If blogs are this new century’s version of the old fashioned diary, I will stick to the ludite version of things for one very distinct reason. I can destroy the evidence. When my family moved this past February, a seismic shifting of books from their old dusty book shelves to built-in bookcases that have yet to suffer from neglect took place. Ultimately, the move resulted in the discovery of some long abandoned journals; mine.
These private tomes have jumps that can be measured in eons of life experience: newly engaged, a color sketch of the ring is provided. Next entry: Newly married, most every sentence is exclamatory! Several practice signatures of new full name with various flourishes are also available for viewing. I winced at my own over the top enthusiasm, it all seemed so superflous and high schooly. Next entry: Moved to new city, working a new job, pregnant. Multiple pages detailed my neurotic worrying about being pregnant and then nothing. Next entry was placed strategicly in the middle of the journal to indicate a desperately crazy notion of filling in the unwritten pages and back dating them.
By my best estimation, that next entry was two babies later and focused on weight. One entry on the next page is recorded half a year later and talks about taking up guitar. (I took about six lessons in the summer). Next entry: A New Year’s Resolution. Three days of vapid entrees in a row chronicling the fact that I went to the gym. Four years later, “Just found this! Lost 2 pounds!” chronicled with explanation points. One year later, “just found this. Gained fifteen.” no explanations given.
I could have tolerated most of my children eventually finding this, and then there was a poem; a really bad poem; a what-was-I-thinking-kind-of-shoot-me-now poem. Another lost journal holds thoughts from when I was dating my now husband of nineteen years. It also has my high school locker code and a long screed about how unfair it was to have to sell candy bars during lunch on the Friday of Homecoming. I have secured both items in the laundry basket that holds socks, certain they will remain undisturbed by any of my children for at least three decades, by which time I should have gotten around to having a good book burning.
Part of the reason for the writes-like-she-drives-a-stick-shift style entrees was the dawn of computer use in my daily life. The journal would move from room to room, meaning sometimes I’d forget where I left it. The computer could not move, so it became an easy place to pour out the thoughts of the day. I liked writing a daily log just for myself as a teacher; I even printed it up for the next day, to remind myself of what had worked or not the day before.
The journals would occasionally turn up like an old friend from out of town, but the computer became a cozier companion for my personal memories and ideas. These were the days of a more innocent time of the internet, before I discovered that Emails and blogs and computer journals never die. They are stored somewhere, even if you turn the ancient monitor into a fish tank and strip the old computer for parts; some teckie somewhere like my brother can wire it, juice the sucker and discover every rough draft of a thought ever written. At this point, there are three old computers, not counting the Texas Instruments one we had when I was a kid, holding enough intellectual compost from my past to make the five o’clock news or at least the Drudge Report if I ever run for elected office.

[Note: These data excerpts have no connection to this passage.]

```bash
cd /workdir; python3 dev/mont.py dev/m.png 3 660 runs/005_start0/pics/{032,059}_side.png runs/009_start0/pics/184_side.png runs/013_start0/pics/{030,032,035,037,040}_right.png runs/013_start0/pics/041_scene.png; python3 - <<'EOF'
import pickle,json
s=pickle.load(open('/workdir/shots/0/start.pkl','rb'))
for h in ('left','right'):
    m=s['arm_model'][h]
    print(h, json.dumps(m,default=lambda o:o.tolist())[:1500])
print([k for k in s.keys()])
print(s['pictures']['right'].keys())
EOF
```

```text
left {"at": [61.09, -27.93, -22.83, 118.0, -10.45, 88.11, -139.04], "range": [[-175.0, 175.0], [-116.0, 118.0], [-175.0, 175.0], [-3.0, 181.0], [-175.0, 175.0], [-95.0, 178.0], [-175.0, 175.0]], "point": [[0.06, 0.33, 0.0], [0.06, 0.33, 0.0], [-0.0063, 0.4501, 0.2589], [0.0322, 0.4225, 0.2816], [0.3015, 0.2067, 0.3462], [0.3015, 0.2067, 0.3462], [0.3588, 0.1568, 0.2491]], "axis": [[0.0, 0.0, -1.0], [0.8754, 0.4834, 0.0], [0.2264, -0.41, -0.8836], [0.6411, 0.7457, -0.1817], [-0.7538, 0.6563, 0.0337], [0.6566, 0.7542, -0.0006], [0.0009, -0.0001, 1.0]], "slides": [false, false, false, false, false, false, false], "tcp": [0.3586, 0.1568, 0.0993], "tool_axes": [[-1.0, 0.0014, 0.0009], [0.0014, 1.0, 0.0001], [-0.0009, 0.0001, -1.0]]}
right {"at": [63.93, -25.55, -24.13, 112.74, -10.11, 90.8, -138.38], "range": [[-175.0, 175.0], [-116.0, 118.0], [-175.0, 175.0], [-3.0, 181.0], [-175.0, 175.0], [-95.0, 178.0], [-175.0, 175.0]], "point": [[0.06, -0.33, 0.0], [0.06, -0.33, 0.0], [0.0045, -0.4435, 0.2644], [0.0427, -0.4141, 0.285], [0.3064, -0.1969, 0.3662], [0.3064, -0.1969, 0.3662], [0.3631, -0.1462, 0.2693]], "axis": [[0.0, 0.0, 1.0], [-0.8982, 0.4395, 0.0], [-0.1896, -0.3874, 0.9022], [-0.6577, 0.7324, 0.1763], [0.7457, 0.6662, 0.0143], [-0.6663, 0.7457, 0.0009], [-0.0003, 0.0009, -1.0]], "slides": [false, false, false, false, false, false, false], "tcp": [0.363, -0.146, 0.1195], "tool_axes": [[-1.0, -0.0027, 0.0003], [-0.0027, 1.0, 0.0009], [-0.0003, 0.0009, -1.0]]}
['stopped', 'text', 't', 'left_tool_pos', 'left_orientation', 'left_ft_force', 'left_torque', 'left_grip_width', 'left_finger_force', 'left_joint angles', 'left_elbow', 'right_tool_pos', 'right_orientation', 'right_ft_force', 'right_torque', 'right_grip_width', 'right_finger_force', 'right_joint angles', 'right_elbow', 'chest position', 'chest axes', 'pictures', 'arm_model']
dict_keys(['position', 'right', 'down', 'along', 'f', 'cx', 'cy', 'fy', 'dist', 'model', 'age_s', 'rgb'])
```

The crinkled pages of my old books do not illustrate every nuanced thought that popped into my brain. There was something of a natural editing process, I wrote when I needed to write. I had to find the book. I had to find the pen. I scratched out stuff. I edited my own work. It was private. Blogs on the other hand, while infinitely editable, are also retrievable. Do I really want my children to know how innane I could be? No. If they were going to think I was stupid, it would have to come from their own memories and not my memoirs!
When I proposed the diaries be destroyed, objections were raised.
One day in the far off future, my children could happen upon the uncensored unplugged thoughts of their mother in her youth and find solace. I considered this possibity, that some child that felt estranged in life will find sympatico feelings with me post mortem through my own words. It could happen but I doubt it. The journals are more likely to confirm to even the most gentle and loving offspring of mine that their mother wrote in a Jackson Pollack style at best, and made a gulash casserole journal of her life most of the time. Plus it seems all she ever wrote about was how much weight she either gained or lost.
I've decided I would prefer their memory of their mother in the edited and in some cases, even mythic version. In the mean time, I’ve started a new hand written journal. I’m keeping it in the computer room in the sock basket, just in case.